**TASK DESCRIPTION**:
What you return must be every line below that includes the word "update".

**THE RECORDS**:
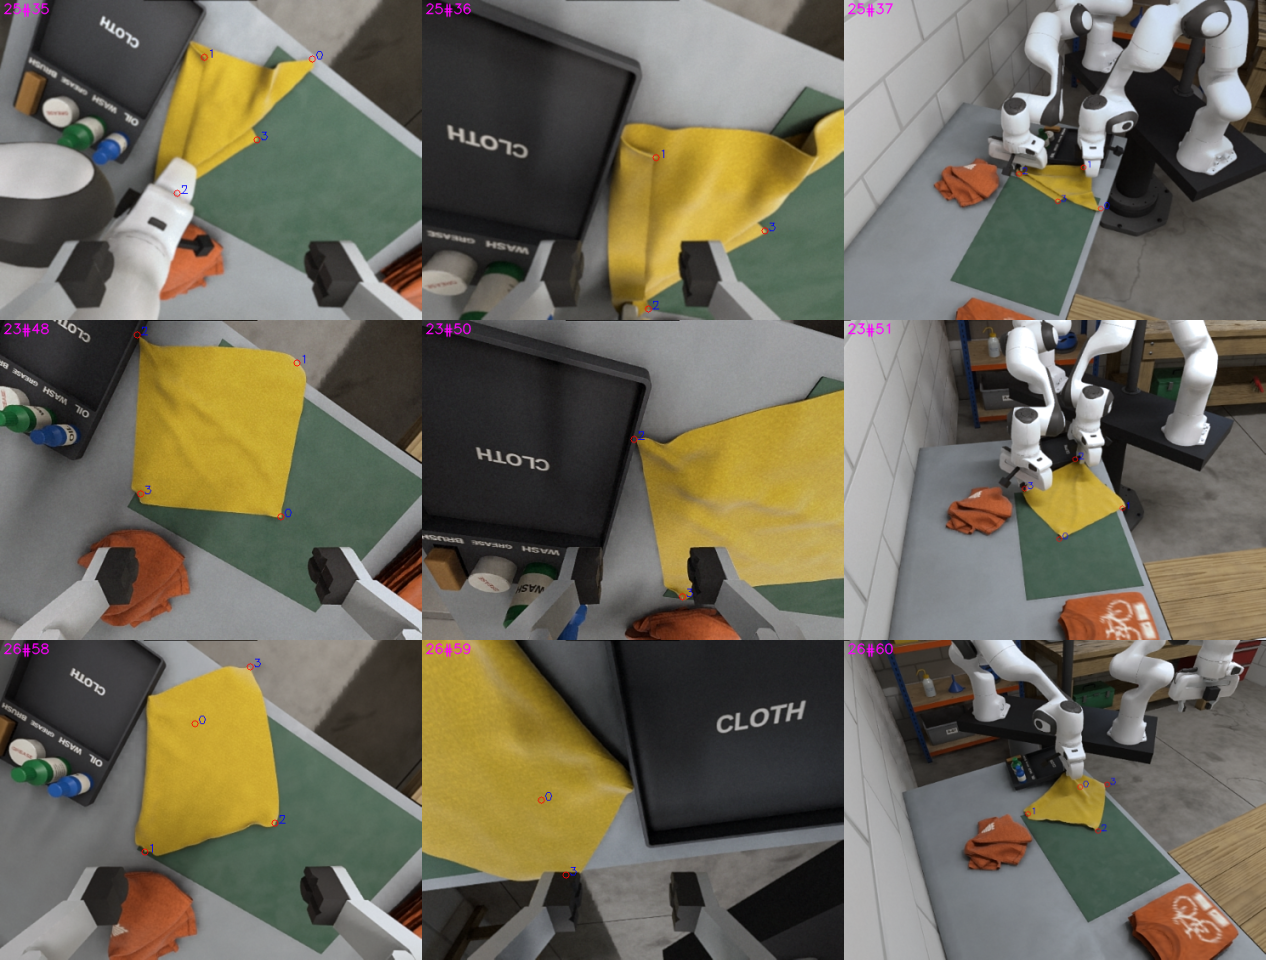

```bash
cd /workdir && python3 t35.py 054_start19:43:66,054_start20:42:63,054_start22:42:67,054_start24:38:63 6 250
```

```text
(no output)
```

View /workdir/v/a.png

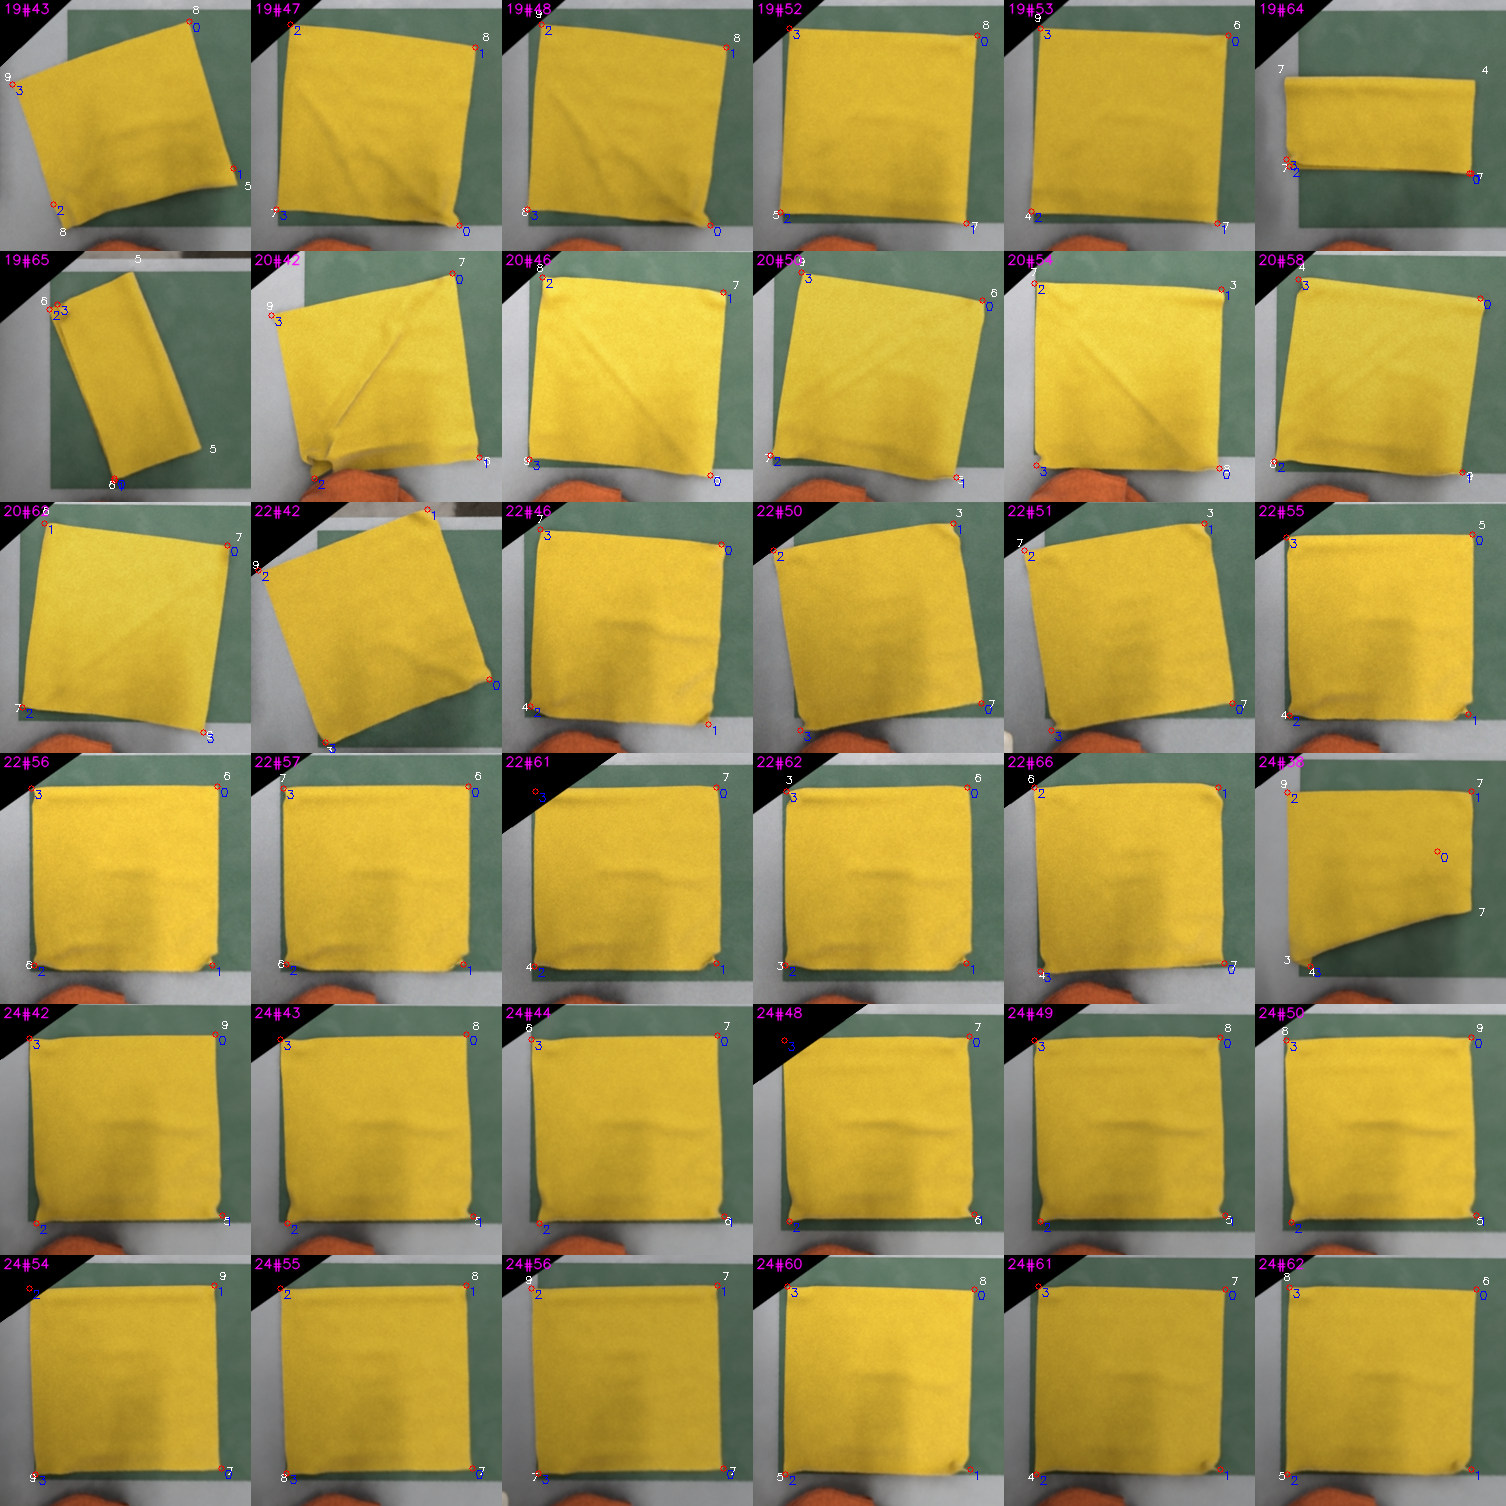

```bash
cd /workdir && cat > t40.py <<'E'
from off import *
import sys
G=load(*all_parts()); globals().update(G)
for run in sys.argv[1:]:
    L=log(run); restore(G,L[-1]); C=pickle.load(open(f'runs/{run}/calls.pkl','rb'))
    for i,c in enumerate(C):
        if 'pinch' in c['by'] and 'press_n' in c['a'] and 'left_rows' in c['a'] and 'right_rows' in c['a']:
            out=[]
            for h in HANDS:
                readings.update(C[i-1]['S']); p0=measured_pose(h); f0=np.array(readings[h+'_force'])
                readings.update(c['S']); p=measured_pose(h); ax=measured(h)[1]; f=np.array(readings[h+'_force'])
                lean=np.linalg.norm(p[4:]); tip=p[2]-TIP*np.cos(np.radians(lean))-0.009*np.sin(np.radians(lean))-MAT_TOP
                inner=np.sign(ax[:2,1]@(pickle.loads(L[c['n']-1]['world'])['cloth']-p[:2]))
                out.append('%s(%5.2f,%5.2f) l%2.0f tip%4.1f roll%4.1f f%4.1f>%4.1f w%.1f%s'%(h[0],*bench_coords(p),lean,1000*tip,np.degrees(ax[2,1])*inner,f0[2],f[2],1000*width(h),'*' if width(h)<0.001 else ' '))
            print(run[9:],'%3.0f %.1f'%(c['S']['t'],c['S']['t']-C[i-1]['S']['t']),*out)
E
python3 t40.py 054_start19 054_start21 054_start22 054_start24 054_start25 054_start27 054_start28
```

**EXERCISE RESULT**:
G=load(*all_parts()); globals().update(G)
                readings.update(C[i-1]['S']); p0=measured_pose(h); f0=np.array(readings[h+'_force'])
                readings.update(c['S']); p=measured_pose(h); ax=measured(h)[1]; f=np.array(readings[h+'_force'])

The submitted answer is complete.